Brewing Videos With Human Hands
We’ve touched on a lot of the bad sides of AI in this blog so don’t get us wrong, there are good uses for AI in other fields. But the state of AI generated content is not in the state that some people are claiming it to be (we direct you again to the frightening ad). The loss of authenticity and creativity, ethical concerns, job displacement, and quality limitations all underscore the need for a cautious and thoughtful approach to the use of AI in video production.
And keeping video production in the hands of humans is something we pride ourselves on at Digital Brew. There’s a lot we have to offer here and while it may seem like a no brainer, something we’ll always have are real people working behind the scenes to create the best custom explainer videos for our clients. A true partner that you can always collaborate with and count on. So if you’re ready to get started on a new video, or just want to learn about our process, we’d love to hear from you. You can always reach out to us here.
Let’s Brew This!
Frequently Asked Questions (FAQs)
What is generative AI in video creation and its limits?
Generative AI in video creation refers to systems that use algorithms, neural networks, and machine learning to automatically generate video content from text prompts, images, or data. While this technology can produce visuals quickly, its limits are significant. Generative AI does not understand story, audience, or intent, it predicts patterns based on existing data. As a result, AI-generated videos often lack originality, emotional depth, and strategic clarity.
What are the biggest challenges of AI video generation today?
Some of the biggest challenges of AI video generation include inconsistent visuals, unrealistic motion, ethical risks, and legal uncertainty. AI systems struggle with continuity, believable physics, and nuanced storytelling, especially in longer-form video content. There are also unresolved concerns around copyright, data sourcing, and misuse, which make AI-generated videos risky for brands focused on trust and credibility.

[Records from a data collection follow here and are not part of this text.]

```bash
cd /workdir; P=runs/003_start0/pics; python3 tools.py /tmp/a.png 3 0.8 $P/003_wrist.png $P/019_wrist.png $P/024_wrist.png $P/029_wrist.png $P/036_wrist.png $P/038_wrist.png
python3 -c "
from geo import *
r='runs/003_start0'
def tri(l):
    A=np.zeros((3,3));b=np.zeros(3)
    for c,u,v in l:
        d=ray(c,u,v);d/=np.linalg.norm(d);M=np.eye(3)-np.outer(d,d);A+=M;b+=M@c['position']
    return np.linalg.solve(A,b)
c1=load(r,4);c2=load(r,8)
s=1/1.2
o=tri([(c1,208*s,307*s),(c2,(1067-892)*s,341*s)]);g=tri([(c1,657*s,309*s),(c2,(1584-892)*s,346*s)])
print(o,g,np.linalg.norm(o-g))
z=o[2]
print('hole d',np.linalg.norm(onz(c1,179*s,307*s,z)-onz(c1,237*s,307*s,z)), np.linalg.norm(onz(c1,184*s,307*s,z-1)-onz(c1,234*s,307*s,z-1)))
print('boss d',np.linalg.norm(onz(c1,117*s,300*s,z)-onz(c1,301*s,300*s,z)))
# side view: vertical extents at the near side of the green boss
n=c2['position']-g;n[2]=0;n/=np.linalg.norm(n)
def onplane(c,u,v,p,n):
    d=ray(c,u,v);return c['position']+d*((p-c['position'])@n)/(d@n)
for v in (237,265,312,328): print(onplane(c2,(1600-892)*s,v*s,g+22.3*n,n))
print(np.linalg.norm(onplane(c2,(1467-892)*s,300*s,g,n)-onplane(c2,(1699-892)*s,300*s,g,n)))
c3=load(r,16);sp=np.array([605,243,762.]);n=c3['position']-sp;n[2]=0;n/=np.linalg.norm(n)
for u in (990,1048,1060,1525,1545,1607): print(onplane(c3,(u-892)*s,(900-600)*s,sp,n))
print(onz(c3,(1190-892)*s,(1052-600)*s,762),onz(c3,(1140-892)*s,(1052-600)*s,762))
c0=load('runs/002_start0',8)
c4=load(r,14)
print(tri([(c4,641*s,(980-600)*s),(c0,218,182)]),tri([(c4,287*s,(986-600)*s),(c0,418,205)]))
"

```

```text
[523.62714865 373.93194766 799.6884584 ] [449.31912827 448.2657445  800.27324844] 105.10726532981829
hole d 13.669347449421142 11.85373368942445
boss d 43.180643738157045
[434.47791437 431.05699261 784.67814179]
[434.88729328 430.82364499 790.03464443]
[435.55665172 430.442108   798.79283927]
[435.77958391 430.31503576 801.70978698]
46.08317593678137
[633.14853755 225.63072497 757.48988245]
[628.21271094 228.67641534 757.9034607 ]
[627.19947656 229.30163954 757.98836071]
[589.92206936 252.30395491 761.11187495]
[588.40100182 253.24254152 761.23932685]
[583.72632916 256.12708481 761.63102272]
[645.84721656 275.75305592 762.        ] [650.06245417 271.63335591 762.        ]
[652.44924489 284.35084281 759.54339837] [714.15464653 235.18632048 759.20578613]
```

Why are AI videos often low quality or unrealistic?
AI videos are often low quality or unrealistic because they are built on prediction rather than understanding. Generative AI models assemble frames based on probability, not creative judgment. This can result in awkward pacing, unnatural facial expressions, distorted movement, or visuals that fall into the uncanny valley. Without human video editing skills and creative oversight, these issues compound quickly.
What limitations of AI video creation affect businesses most?
For businesses, the biggest limitations of AI video creation are brand inconsistency, lack of emotional connection, and quality control issues. AI-generated content may look polished at first glance but often fails to communicate a clear message or align with brand voice. Fixing or reworking AI output can also cost more time and resources than producing high-quality videos with a human-led team from the start.
Can AI-generated videos replace human creativity in production?
No. AI-generated videos can assist with speed and experimentation, but they cannot replace human creativity. Creativity involves intuition, empathy, cultural awareness, and decision-making, qualities AI models do not possess. While AI can support early-stage ideation or rough drafts, engaging videos still depend on human storytellers to guide vision, tone, and purpose.
Will AI video tools become more reliable in the future?
AI video tools will likely become more reliable in terms of technical execution, such as smoother motion or more realistic avatars. However, reliability does not equal creativity. Even as generative AI technology improves, it will still require human direction to produce meaningful, engaging video content. The future of video production isn’t AI replacing humans, it’s humans deciding where AI adds value and where it doesn’t.